Pemuka Agama se-Indonesia Sepakat Tolak UU Cipta Kerja dan Minta Seluruh Umat Menggugatnya

Pemuka Agama se-Indonesia Sepakat Tolak UU Cipta Kerja dan Minta Seluruh Umat Menggugatnya

author photo
Pemuka Agama se-Indonesia Sepakat Tolak UU Cipta Kerja dan Minta Seluruh Umat Menggugatnya


Pemuka Agama se-Indonesia sepakat untuk secara tegas menolak Undang-undang Omnibus Law Cipta Kerja yang baru saja disahkan oleh Dewan Perwakilan Rakyat.

Sebagian dari mereka bahkan ada yang menjadi inisiator pembuatan petisi daring yang per Selasa (6/10) pukul 14.20 WIB sudah ditandatangani 827 ribu lebih orang.

Ketua Majelis Sinode Gereja Masehi Injili di Timor (GMIT) Mery Kolimon yang merupakan salah satu inisiator menyatakan kesiapannya dalam mendorong masyarakat untuk melakukan melakukan gugatan terhadap undang-undang kontroversial itu ke Mahkamah Konstitusi (MK).

"Sangat penting bahwa kita menempuh proses-proses, kalau sekarang menjadi UU maka masih dimungkinkan kalau secara konstitusional untuk judicial review," kata Mery dalam diskusi daring yang disiarkan melalui kanal YouTube Fraksi Rakyat ID, Selasa (6/10).

Mery pun mengecam langkah yang dilakukan dewan legislatif ini. Sebab, menurutnya, beberapa poin dalam UU Ciptaker ini berisiko meresahkan warga, merugikan lingkungan, dan juga melanggar HAM. Sehingga, sambungnya, wajar bilamana gelombang aksi penolakan menggeliat dari lintas sektor.

"Kami mendorong masyarakat sipil menempuh proses Judicial Review UU Ciptaker demi hal yang sangat mendasar bagi kehidupan bangsa, keadilan sosial dan juga bagi kelestarian hidup," sambungnya.

Mery juga mengaku heran sebab beberapa Rancangan Undang-Undang (RUU) yang diajukan seperti RUU Penghapusan kekerasan seksual malah tidak segera dibahas DPR. Padahal, menurutnya, urgensi RUU PKS dibutuhkan dari dulu hingga sekarang.

Lebih lanjut, Mery menyebut UU Ciptaker ini sudah memangkas hak-hak buruh atau pekerja. Sebab, nantinya pekerja akan diupah semurah mungkin dengan penghitungan upah per jam dan dilegalkannya pembayaran upah di bawah standar minimum di sebagian sektor ketenagakerjaan.

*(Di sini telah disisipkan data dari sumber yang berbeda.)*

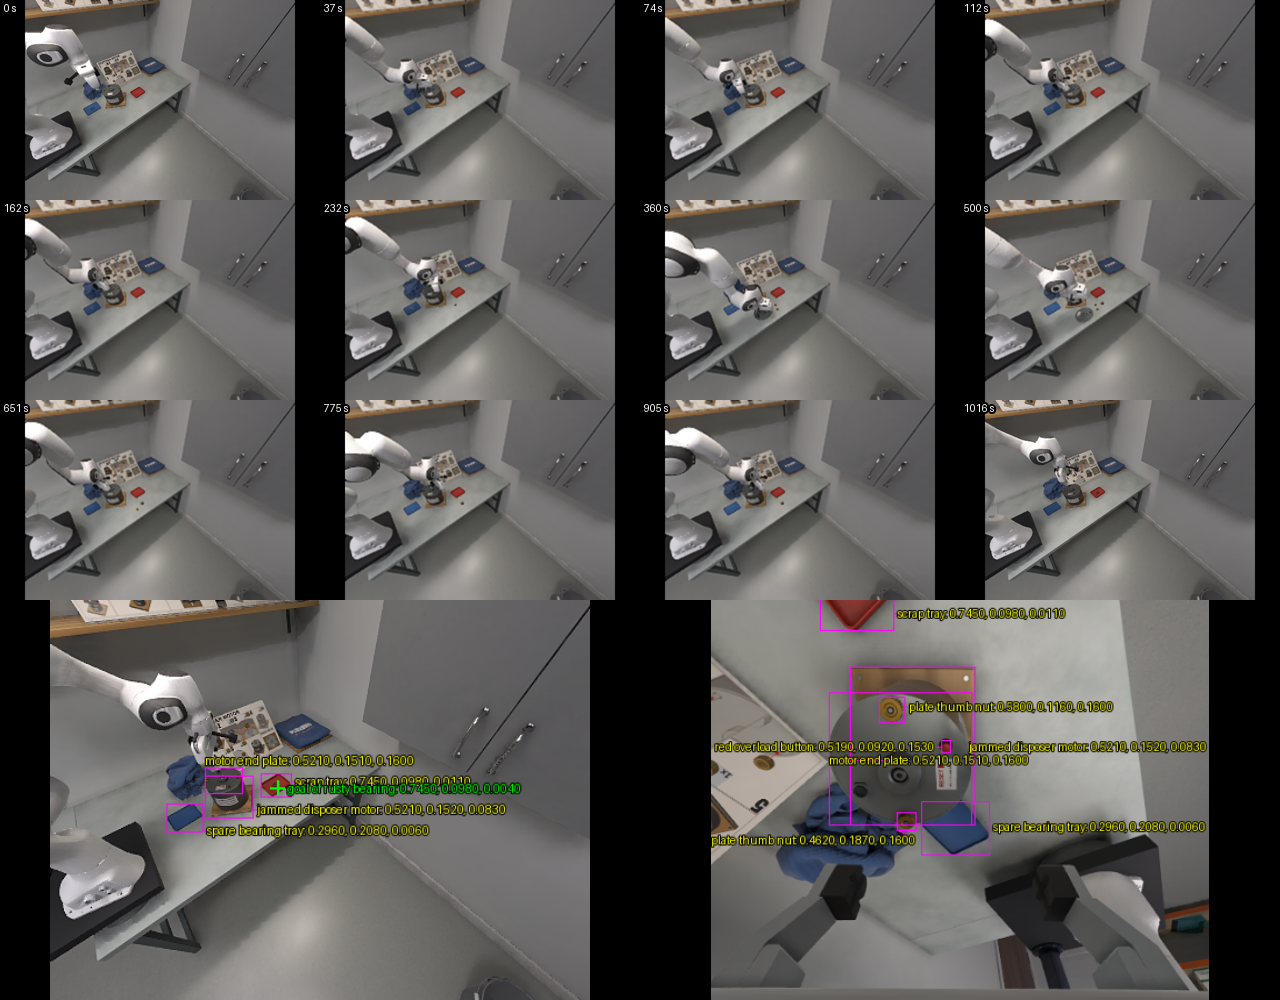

"Sebagai aktivis perempuan kami juga melihat RUU yang sekarang menjadi UU ini akan makin memperkuat kerentanan pekerja perempuan," kata Mery.

Masih dalam diskusi daring yang sama, Pentolan JIL, Ulil Abshar Abdalla mengaku prihatin atas kejadian yang terjadi dalam beberapa tempo terakhir ini.

Menurutnya, sudah sepatutnya wakil rakyat mendengarkan suara rakyat dalam memutuskan sebuah kebijakan.

Namun, alih-alih melakoni kewajiban itu, wakil rakyat malah memangkas ruang penghidupan kelompok nelayan, tani, dan masyarakat adat atas nama kepentingan pembangunan dan ekonomi.

"Akhir-akhir ini dalam beberapa tahun terakhir, DPR semakin tidak bisa dengar suara rakyat sendiri, bagi saya ini merupakan penyelewengan kekuasaan," kata Ulil.

Ulil menambahkan, di saat-saat seperti inilah, para pemuka agama harus hadir dalam memberikan koreksi dan peringatan kepada para pemimpin rakyat.

Pemuka agama juga harus mengetahui seluk beluk permasalahan yang pada akhirnya merugikan umat.

"Tugas kaum beragama bukan memberikan legitimasi kepada orang-orang yang punya kekuasaan besar, baik politik, ekonomi, dan budaya. Tugas orang beragama adalah menyuarakan suara kenabian yaitu suara prosetif," kata dia.

Oleh sebab itu, para pemuka agama yang diwakili Busyro Muqodas, Pendeta Merry Koliman, Ulil Absar Abdalla, Engkus Rusana, Roy Murtadho dan Pendeta Penrad Sagian sepakat meminta DPR RI membatalkan Omnibus Law dan kembali membuka ruang partisipasi publik yang demokratis guna mengembalikan peran legislatif yang semestinya di tanah air.